Abstract

Choroidal Neovascularization (CNV) is the advanced stage of Age-related Macular Degeneration (AMD), which is the leading cause of irreversible visual loss for elder people in developed countries. Optical Coherence Tomography Angiography (OCTA) is a recent non-invasive imaging technique widely used nowadays in diagnosis and follow-up of CNV. In this study, an automatic screening of CNV based on deep learning is performed using OCTA choriocapillaris images. CNV eyes (advanced wet AMD) are diagnosed among healthy eyes (no AMD) and eyes with drusen (intermediate AMD). An OCTA dataset of 1396 images is used to train and evaluate the model. A pre-trained convolutional neural network (CNN) is fine-tuned and validated on 80% of the dataset while the remaining 20% is used independently for predictions. The model can accurately detect CNV on the test set with an accuracy of 89.74%, precision of 0.96 and 0.99 area under the curve of the receiver operating characteristic. A good overall classification accuracy of 88.46% is obtained on a balanced test set. Detailed analysis of misclassified images shows that they are also considered ambiguous images for expert clinicians.
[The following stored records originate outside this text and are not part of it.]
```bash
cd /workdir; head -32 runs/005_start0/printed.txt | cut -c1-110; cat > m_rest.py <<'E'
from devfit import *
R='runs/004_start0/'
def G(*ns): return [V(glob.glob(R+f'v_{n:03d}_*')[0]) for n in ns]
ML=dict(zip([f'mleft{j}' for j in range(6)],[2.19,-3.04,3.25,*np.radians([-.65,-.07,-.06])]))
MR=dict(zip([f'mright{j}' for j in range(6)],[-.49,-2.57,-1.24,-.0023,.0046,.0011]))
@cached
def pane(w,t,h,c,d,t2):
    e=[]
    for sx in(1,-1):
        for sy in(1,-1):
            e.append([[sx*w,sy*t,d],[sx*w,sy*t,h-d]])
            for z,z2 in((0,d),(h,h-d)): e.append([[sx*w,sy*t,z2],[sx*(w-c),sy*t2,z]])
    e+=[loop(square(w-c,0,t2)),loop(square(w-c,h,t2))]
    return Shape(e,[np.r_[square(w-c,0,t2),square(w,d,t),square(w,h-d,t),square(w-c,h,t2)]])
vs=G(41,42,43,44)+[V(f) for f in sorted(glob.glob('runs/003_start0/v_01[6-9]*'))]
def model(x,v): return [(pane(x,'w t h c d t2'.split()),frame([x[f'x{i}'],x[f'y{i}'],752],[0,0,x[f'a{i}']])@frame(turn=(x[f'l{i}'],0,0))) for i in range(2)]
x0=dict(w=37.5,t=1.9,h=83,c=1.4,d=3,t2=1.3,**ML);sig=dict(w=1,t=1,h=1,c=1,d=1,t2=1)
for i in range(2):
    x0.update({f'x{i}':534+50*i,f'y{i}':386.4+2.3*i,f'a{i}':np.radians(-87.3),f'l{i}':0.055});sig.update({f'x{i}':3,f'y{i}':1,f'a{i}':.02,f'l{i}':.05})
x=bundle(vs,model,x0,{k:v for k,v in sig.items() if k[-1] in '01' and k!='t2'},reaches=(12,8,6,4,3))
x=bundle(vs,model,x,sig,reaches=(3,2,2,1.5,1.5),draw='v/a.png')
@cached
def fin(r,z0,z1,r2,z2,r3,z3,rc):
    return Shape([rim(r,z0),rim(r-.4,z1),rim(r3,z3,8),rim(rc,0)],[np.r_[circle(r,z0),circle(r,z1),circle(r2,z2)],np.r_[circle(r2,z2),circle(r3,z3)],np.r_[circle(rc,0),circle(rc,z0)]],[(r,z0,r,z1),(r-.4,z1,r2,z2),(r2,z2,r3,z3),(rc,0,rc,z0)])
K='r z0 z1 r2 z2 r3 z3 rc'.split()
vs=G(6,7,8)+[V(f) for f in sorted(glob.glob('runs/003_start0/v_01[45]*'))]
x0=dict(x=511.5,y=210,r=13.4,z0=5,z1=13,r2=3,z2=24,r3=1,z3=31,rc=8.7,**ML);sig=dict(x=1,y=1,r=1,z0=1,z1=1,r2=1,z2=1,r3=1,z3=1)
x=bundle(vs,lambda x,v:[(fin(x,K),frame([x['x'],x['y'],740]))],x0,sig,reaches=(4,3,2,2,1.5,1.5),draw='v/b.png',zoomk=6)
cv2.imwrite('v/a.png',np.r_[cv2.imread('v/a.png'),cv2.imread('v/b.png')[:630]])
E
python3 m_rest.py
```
This novel CNN-based application is truly a breakthrough to assist clinicians in the challenging task of screening for neovascular complications.

Highlights

  • Age-related Macular Degeneration (AMD) is the leading cause of irreversible blindness in the elderly population of developed countries

  • AMD is characterized by changes in the Retinal Pigment Epithelium (RPE), Bruch’s Membrane (BM), or Choriocapillaris (CC) complex [1]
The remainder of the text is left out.